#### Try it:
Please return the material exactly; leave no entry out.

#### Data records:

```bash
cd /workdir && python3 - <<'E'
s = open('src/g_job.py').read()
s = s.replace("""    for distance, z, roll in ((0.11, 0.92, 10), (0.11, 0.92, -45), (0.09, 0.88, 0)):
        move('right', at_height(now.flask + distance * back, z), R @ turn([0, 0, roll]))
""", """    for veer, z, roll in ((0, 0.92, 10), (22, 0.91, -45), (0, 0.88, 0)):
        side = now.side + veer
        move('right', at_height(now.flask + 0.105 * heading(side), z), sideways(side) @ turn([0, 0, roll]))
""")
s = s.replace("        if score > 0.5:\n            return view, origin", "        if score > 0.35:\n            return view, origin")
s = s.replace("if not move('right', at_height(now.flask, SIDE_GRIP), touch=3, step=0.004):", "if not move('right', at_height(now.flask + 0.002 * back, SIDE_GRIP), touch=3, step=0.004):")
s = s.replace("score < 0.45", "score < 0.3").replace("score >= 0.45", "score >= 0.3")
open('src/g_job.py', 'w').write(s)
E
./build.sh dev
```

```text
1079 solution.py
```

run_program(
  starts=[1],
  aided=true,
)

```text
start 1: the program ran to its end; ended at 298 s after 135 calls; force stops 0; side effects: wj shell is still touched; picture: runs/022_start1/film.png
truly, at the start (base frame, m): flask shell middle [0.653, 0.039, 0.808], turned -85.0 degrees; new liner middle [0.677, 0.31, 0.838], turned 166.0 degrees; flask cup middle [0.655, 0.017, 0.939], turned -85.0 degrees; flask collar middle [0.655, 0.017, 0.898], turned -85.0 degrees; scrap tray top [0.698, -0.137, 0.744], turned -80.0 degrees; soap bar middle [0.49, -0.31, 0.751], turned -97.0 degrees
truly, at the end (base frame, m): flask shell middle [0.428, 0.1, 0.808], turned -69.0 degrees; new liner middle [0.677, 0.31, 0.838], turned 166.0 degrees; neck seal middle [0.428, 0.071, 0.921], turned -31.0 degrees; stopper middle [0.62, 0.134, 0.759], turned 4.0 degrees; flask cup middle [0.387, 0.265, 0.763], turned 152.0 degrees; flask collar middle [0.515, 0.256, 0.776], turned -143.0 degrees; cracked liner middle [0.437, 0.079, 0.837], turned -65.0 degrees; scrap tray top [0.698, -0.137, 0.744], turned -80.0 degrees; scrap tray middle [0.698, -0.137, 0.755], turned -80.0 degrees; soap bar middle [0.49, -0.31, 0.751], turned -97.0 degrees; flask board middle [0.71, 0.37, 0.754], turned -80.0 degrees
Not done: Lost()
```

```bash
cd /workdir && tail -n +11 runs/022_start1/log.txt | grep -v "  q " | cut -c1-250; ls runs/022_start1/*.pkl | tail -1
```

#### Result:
```bash
cd /workdir && python3 - <<'E'
s = open('src/g_job.py').read()
s = s.replace("""    for distance, z, roll in ((0.11, 0.92, 10), (0.11, 0.92, -45), (0.09, 0.88, 0)):
        move('right', at_height(now.flask + distance * back, z), R @ turn([0, 0, roll]))
""", """    for veer, z, roll in ((0, 0.92, 10), (22, 0.91, -45), (0, 0.88, 0)):
        side = now.side + veer
        move('right', at_height(now.flask + 0.105 * heading(side), z), sideways(side) @ turn([0, 0, roll]))
""")
s = s.replace("        if score > 0.5:\n            return view, origin", "        if score > 0.35:\n            return view, origin")
s = s.replace("if not move('right', at_height(now.flask, SIDE_GRIP), touch=3, step=0.004):", "if not move('right', at_height(now.flask + 0.002 * back, SIDE_GRIP), touch=3, step=0.004):")
s = s.replace("score < 0.45", "score < 0.3").replace("score >= 0.45", "score >= 0.3")
open('src/g_job.py', 'w').write(s)
E
./build.sh dev
```

```text
1079 solution.py
```

run_program(
  starts=[1],
  aided=true,
)

```text
start 1: the program ran to its end; ended at 298 s after 135 calls; force stops 0; side effects: wj shell is still touched; picture: runs/022_start1/film.png
truly, at the start (base frame, m): flask shell middle [0.653, 0.039, 0.808], turned -85.0 degrees; new liner middle [0.677, 0.31, 0.838], turned 166.0 degrees; flask cup middle [0.655, 0.017, 0.939], turned -85.0 degrees; flask collar middle [0.655, 0.017, 0.898], turned -85.0 degrees; scrap tray top [0.698, -0.137, 0.744], turned -80.0 degrees; soap bar middle [0.49, -0.31, 0.751], turned -97.0 degrees
truly, at the end (base frame, m): flask shell middle [0.428, 0.1, 0.808], turned -69.0 degrees; new liner middle [0.677, 0.31, 0.838], turned 166.0 degrees; neck seal middle [0.428, 0.071, 0.921], turned -31.0 degrees; stopper middle [0.62, 0.134, 0.759], turned 4.0 degrees; flask cup middle [0.387, 0.265, 0.763], turned 152.0 degrees; flask collar middle [0.515, 0.256, 0.776], turned -143.0 degrees; cracked liner middle [0.437, 0.079, 0.837], turned -65.0 degrees; scrap tray top [0.698, -0.137, 0.744], turned -80.0 degrees; scrap tray middle [0.698, -0.137, 0.755], turned -80.0 degrees; soap bar middle [0.49, -0.31, 0.751], turned -97.0 degrees; flask board middle [0.71, 0.37, 0.754], turned -80.0 degrees
Not done: Lost()
```

```bash
cd /workdir && tail -n +11 runs/022_start1/log.txt | grep -v "  q " | cut -c1-250; ls runs/022_start1/*.pkl | tail -1
```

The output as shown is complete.